Paul Hogan plays Charlie McFarland and Shane Jacobson plays his estranged son, Boots. After a family tragedy Charlie and Boots try and put their differences aside and head off on the road trip of a lifetime - from regional Victoria to the Cape York Peninsula - they overcome many challenges to reach their dream - to fish off the northern most tip of Australia.

A conventional road comedy that gets stuck in second gear.

It is a convention of cinema to open a movie with a bang. You know, an explosion if it’s an action movie, a murder if a thriller, a splatter if a horror, etc. But for his new movie, director Dean Murphy has other ideas. He wants to play with our expectations. For starters, take the poster for his new comedy Charlie and Boots. It has all the promise of a nice, safe, comfy chuckle-fest. There’s Paul Hogan, his larrikin smile still recognisable – even after rumours of cosmetic enhancement – beaming out at you. And next to him is Shane Jacobson, his Kenny rolypoly matey-ness still irresistibly infectious.

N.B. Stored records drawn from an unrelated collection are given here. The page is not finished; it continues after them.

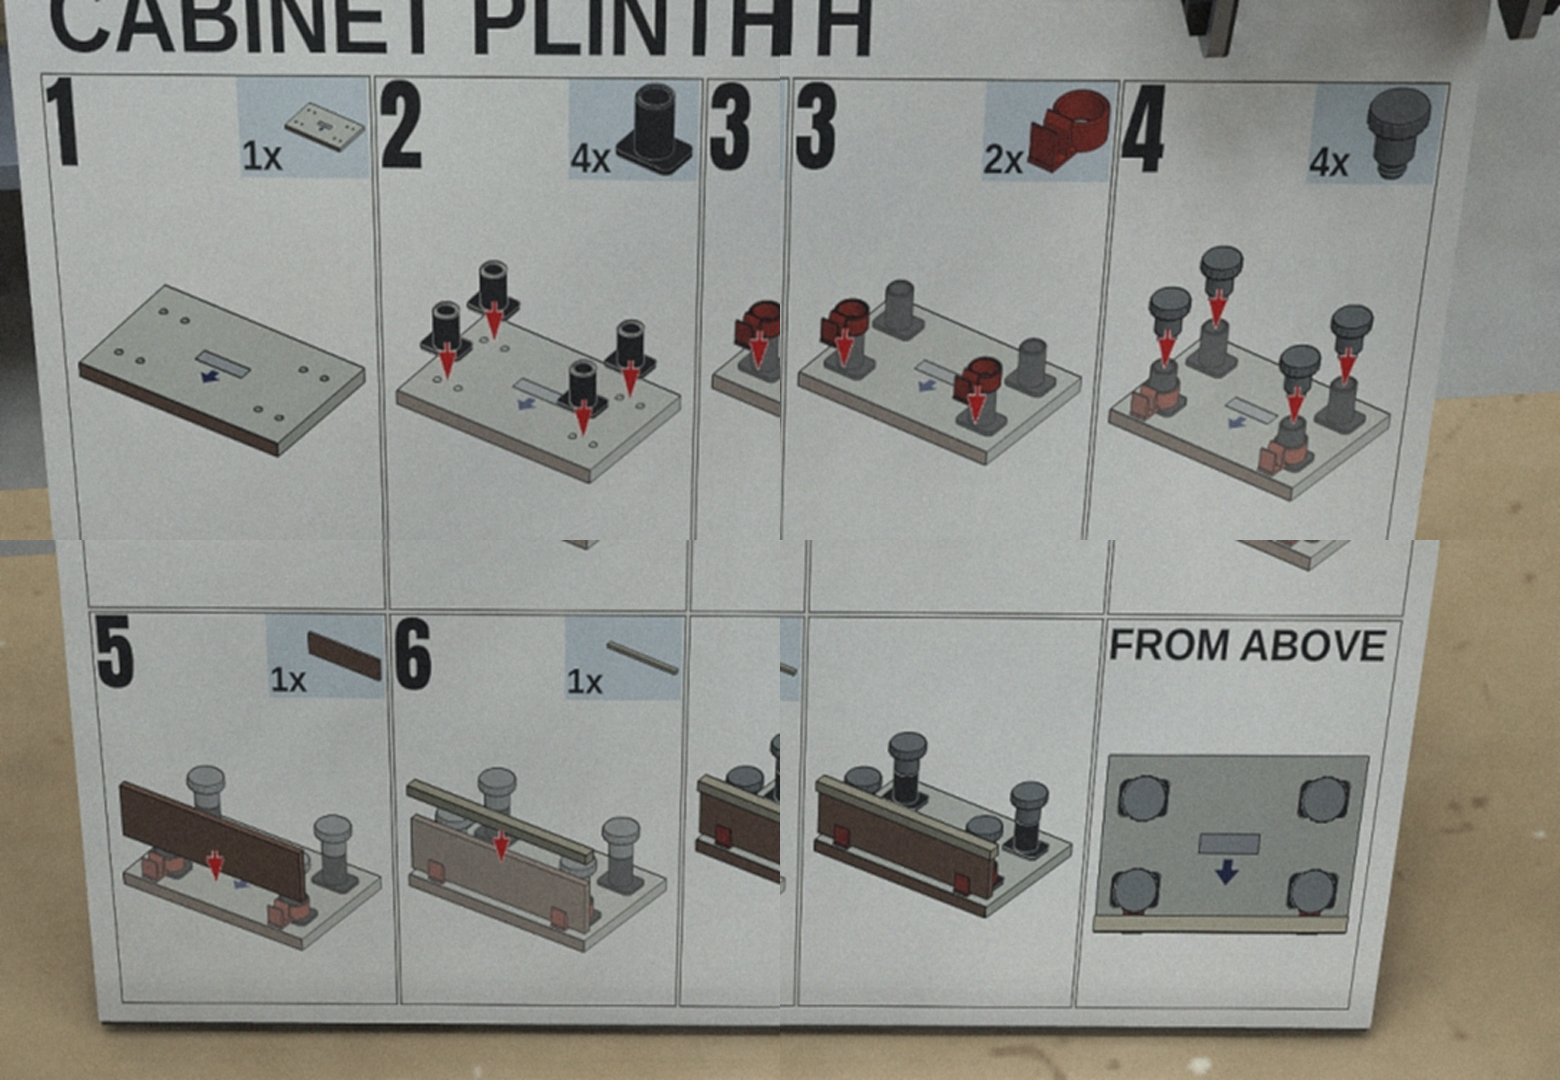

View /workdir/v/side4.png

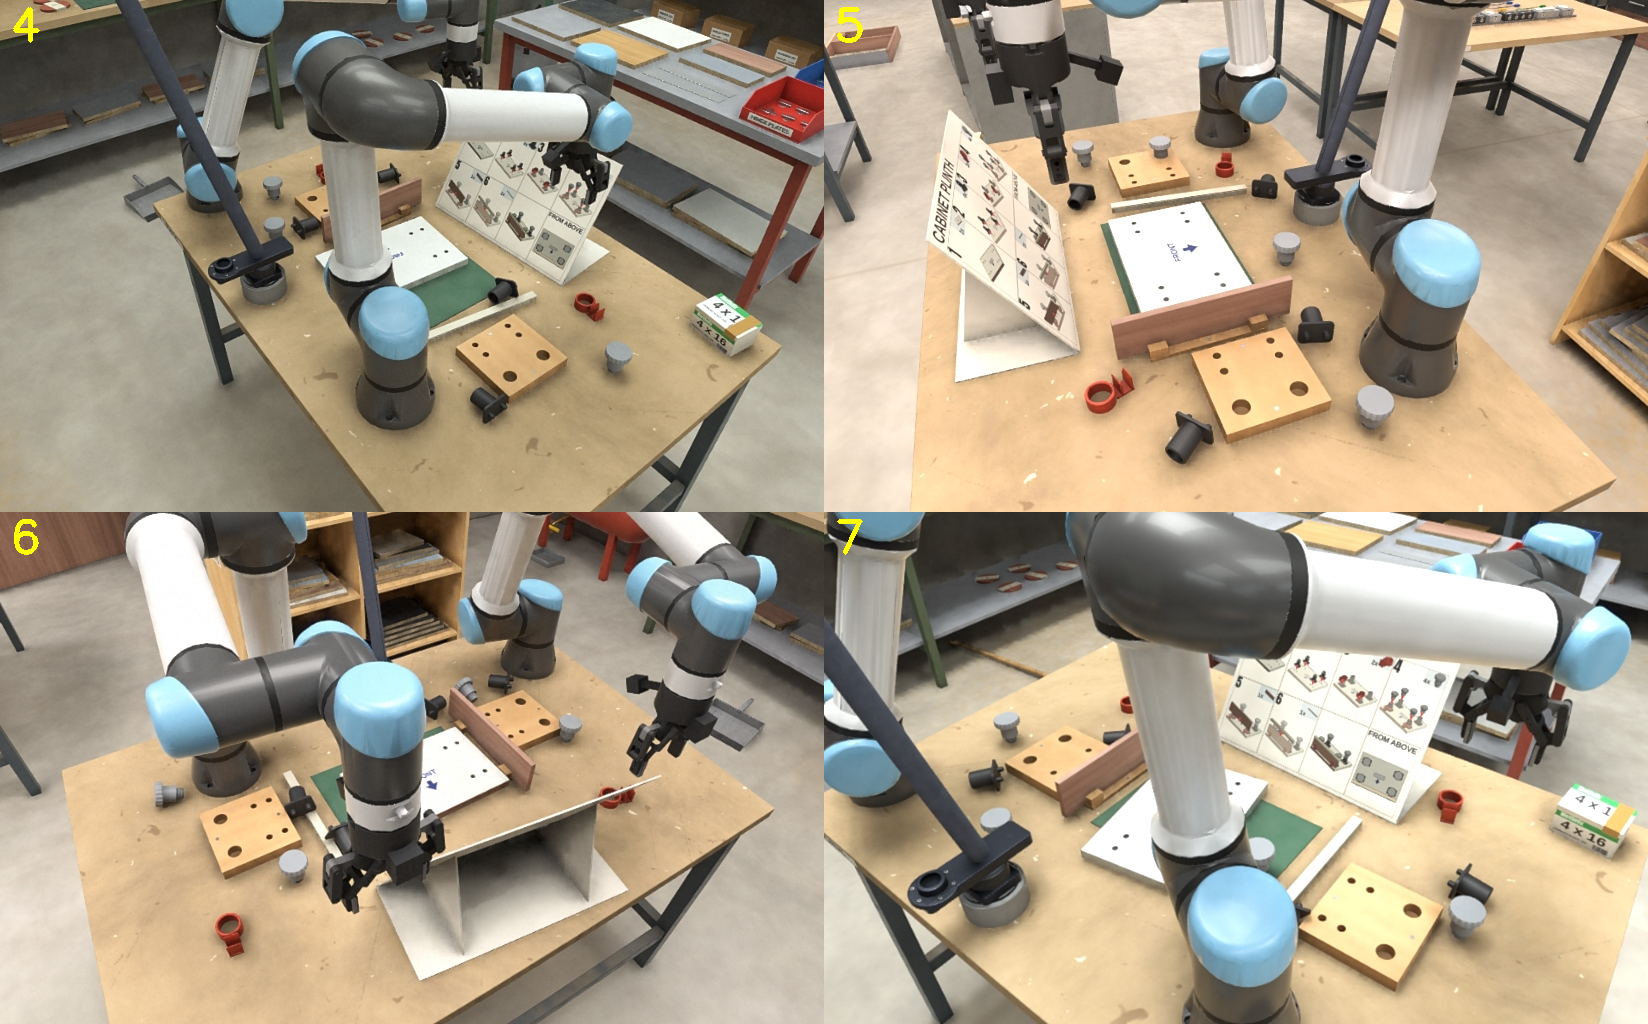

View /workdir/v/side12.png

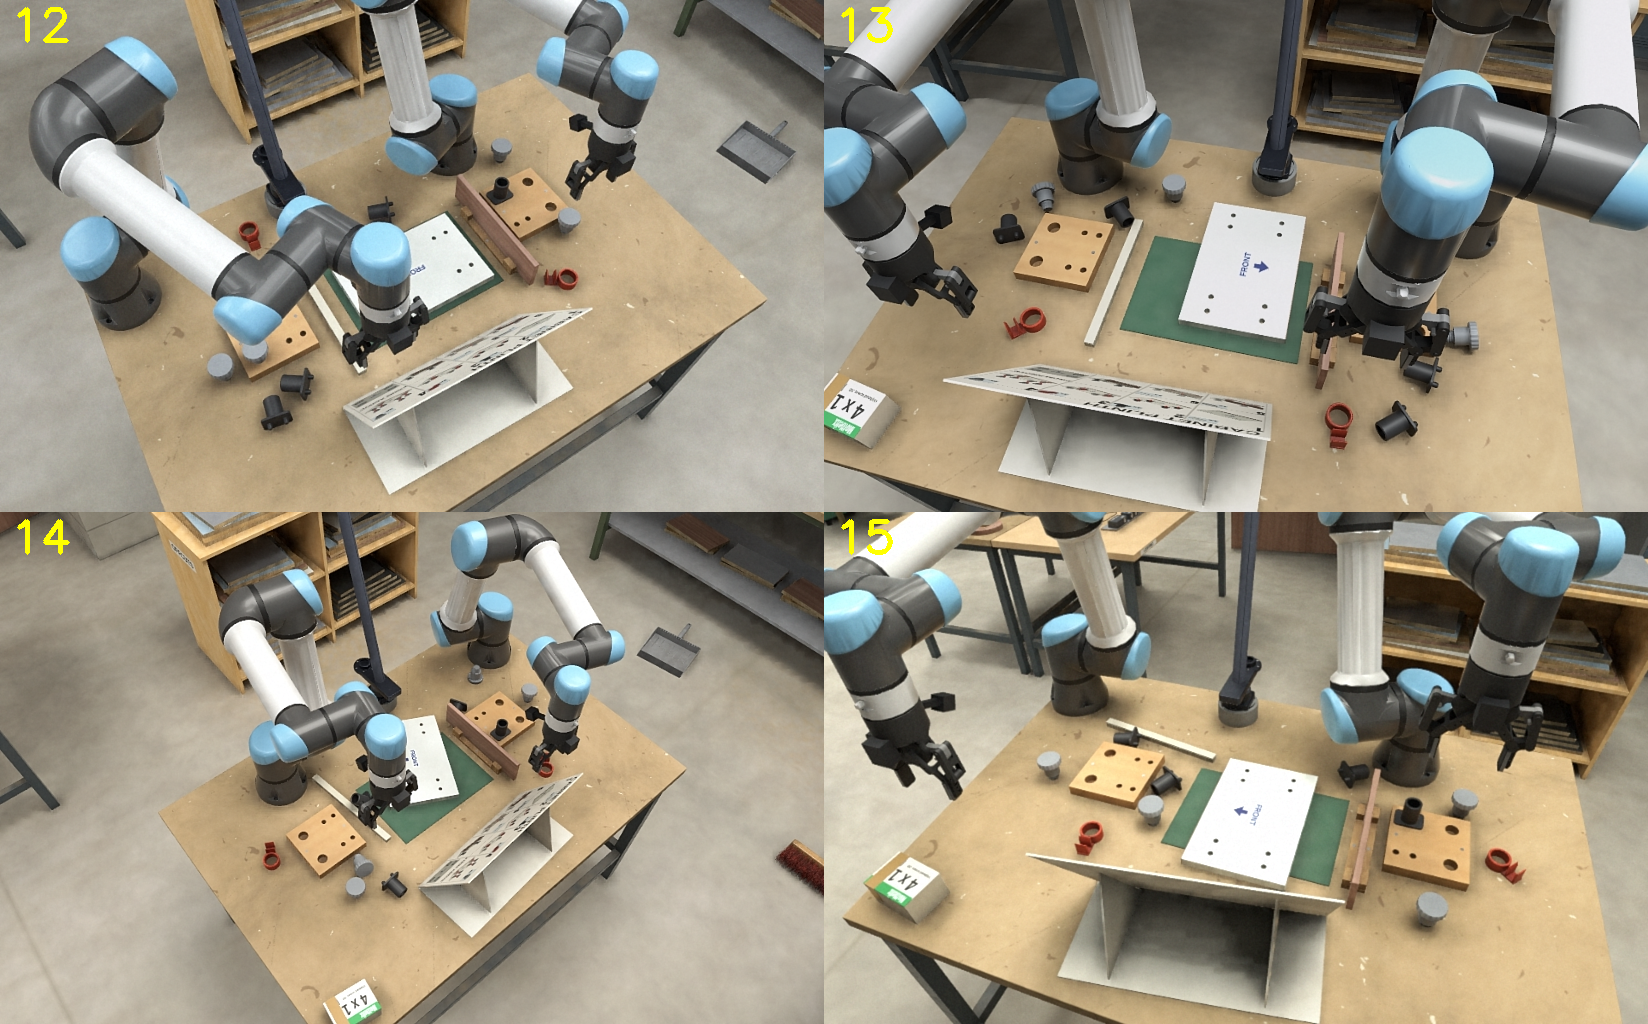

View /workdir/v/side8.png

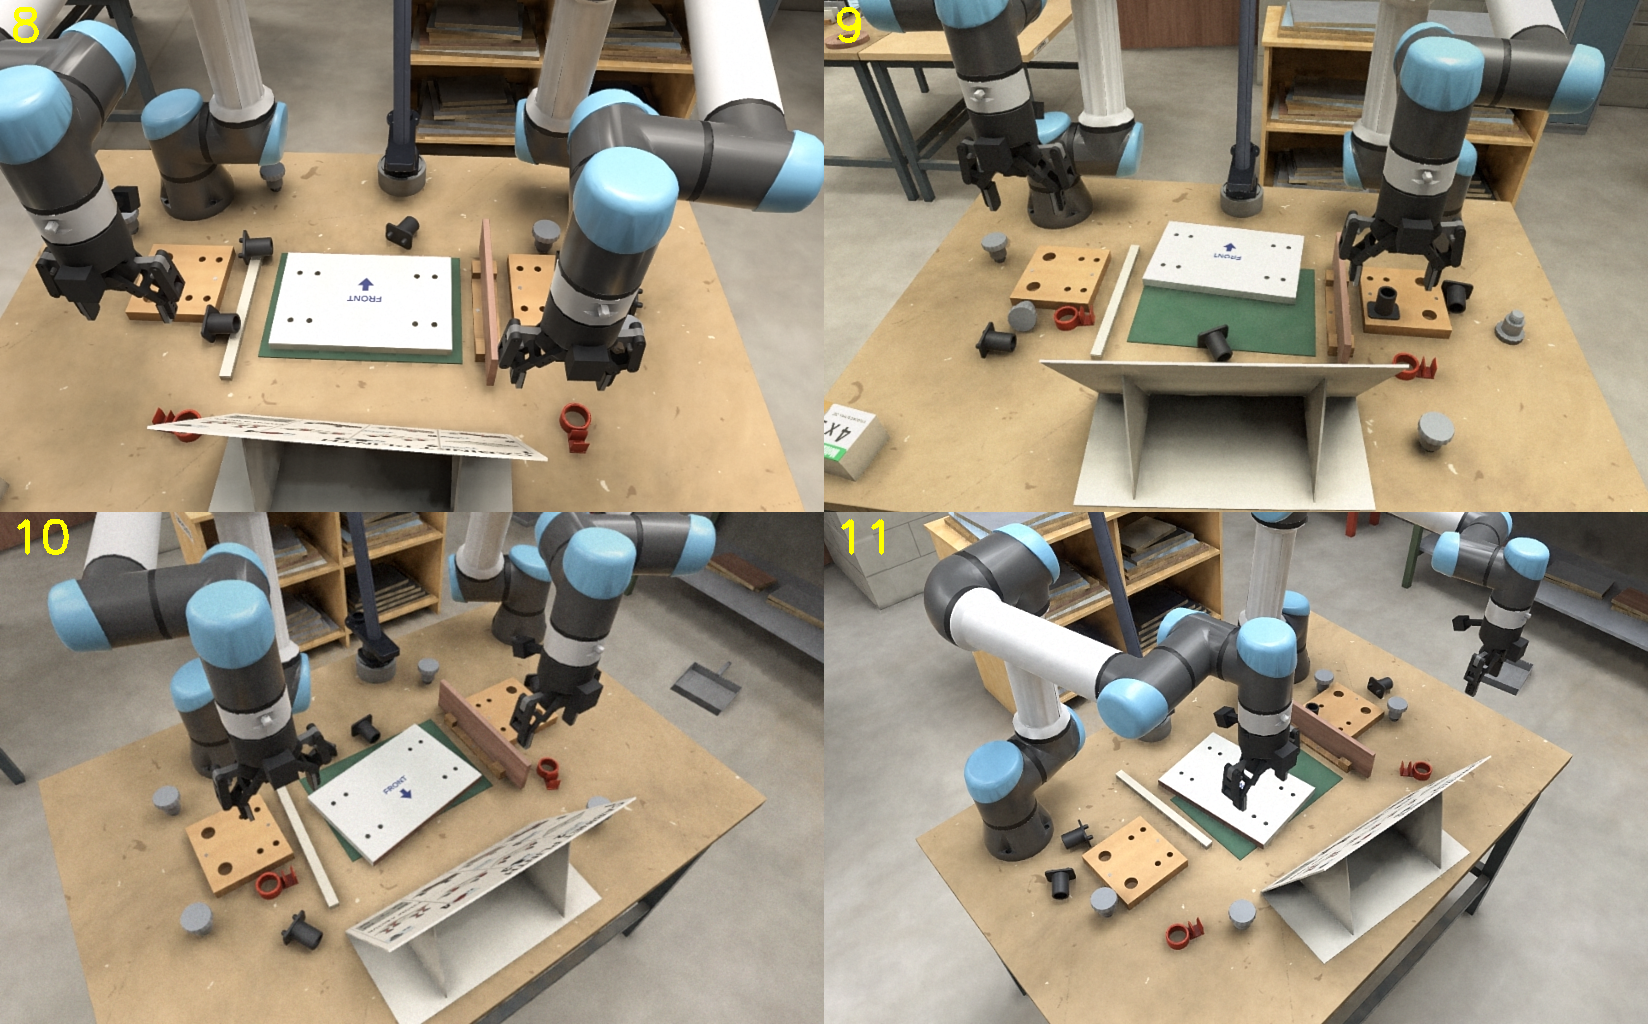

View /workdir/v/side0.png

Anyway, the movie begins and immediately Murphy goes straight for the emotional jugular: The first scene is a funeral. Everyone is fighting tears or choking them back, including Hoges and Jacobson (who doesn’t look at all at home without his overalls).

The reason for all this grief is that Charlie (Hogan) and Boots (Jacobson) are mourning the loss of Gracie (Peggy Thompson), beloved wife and mother respectively. Not wanting to spare us, Murphy, cuts away from the gravesite and plunges us back to the moment, when, surrounded by friends and family, Mum dropped dead. By this stage, less than five minutes in, I was worried I would never laugh again.

Once this set-up is established the screenplay (by Murphy and Stewart Faichney) doesn’t waste any more time getting the plot underway. It seems that Charlie and Boots are estranged – for reasons that are revealed in lengthy expositional dialogue scenes late in the movie. Boots wants to mend emotional fences with his Old Man and to do this he decides that together they must drive to Cape York, some 3,000km from their home in the dairy district of Victoria. I thought, at this point that if the Old Man was such a curmudgeon, why didn’t he just tell Boots to bugger off and go back to sitting in the dark and being miserable? The answer to such inconvenient philosophical musings is that this is a feel-good buddy road movie star vehicle built for two, and I accepted the fact that no matter what was to happen I was going to be made to feel optimistic. I braced myself.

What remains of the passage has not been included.